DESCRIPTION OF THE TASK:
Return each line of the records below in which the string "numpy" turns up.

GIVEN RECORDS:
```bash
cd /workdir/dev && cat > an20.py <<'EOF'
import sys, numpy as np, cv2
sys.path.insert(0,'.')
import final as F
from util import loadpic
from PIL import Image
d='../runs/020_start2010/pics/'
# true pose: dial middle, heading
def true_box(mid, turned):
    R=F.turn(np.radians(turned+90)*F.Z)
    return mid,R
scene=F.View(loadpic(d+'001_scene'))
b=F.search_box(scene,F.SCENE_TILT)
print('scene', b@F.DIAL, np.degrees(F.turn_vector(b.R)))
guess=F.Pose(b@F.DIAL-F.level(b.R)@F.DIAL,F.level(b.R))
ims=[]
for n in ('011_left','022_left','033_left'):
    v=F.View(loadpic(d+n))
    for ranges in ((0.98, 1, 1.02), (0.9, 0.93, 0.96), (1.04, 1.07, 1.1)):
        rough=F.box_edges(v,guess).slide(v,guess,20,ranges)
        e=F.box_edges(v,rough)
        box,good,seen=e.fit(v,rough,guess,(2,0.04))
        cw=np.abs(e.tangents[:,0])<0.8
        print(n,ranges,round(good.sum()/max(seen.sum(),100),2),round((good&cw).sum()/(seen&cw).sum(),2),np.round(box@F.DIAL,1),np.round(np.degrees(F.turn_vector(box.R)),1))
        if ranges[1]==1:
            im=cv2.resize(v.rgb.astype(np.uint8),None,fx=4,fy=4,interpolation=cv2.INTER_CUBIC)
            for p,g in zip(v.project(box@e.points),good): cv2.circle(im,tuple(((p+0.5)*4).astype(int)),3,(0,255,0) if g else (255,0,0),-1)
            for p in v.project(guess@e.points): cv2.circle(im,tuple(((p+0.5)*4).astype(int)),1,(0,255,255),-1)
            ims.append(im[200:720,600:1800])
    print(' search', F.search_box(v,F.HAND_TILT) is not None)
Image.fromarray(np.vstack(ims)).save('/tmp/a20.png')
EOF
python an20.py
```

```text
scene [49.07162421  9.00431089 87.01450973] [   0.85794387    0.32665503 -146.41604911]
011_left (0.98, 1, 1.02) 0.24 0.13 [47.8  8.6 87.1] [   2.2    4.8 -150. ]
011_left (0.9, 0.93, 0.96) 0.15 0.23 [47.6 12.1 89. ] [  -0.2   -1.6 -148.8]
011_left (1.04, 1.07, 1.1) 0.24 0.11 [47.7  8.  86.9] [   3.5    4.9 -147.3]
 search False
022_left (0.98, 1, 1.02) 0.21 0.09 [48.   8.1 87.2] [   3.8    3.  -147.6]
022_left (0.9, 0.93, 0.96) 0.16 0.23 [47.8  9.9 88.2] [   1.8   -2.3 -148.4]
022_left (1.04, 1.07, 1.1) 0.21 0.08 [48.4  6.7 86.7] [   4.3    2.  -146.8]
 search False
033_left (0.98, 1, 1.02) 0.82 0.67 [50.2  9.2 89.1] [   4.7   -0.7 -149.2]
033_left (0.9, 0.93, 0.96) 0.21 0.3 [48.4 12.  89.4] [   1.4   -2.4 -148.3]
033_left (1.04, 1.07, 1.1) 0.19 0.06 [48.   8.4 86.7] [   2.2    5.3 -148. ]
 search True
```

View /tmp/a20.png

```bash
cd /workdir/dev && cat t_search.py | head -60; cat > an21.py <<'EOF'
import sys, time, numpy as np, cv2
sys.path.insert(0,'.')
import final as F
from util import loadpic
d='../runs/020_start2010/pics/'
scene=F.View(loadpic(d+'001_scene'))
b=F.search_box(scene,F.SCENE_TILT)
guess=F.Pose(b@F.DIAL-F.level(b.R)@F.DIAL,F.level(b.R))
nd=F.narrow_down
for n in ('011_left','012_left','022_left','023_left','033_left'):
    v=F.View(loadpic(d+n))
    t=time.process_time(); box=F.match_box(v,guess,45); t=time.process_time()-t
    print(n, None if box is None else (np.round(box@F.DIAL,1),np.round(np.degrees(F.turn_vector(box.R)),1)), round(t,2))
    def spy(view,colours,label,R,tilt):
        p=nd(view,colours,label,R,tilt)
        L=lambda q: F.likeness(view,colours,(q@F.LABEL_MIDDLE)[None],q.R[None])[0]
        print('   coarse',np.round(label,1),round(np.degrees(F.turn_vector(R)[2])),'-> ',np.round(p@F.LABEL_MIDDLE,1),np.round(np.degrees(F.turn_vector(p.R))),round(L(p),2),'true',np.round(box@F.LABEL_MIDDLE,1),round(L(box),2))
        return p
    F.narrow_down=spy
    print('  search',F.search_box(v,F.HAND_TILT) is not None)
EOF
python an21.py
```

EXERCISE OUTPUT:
import sys, numpy as np, cv2
import sys, time, numpy as np, cv2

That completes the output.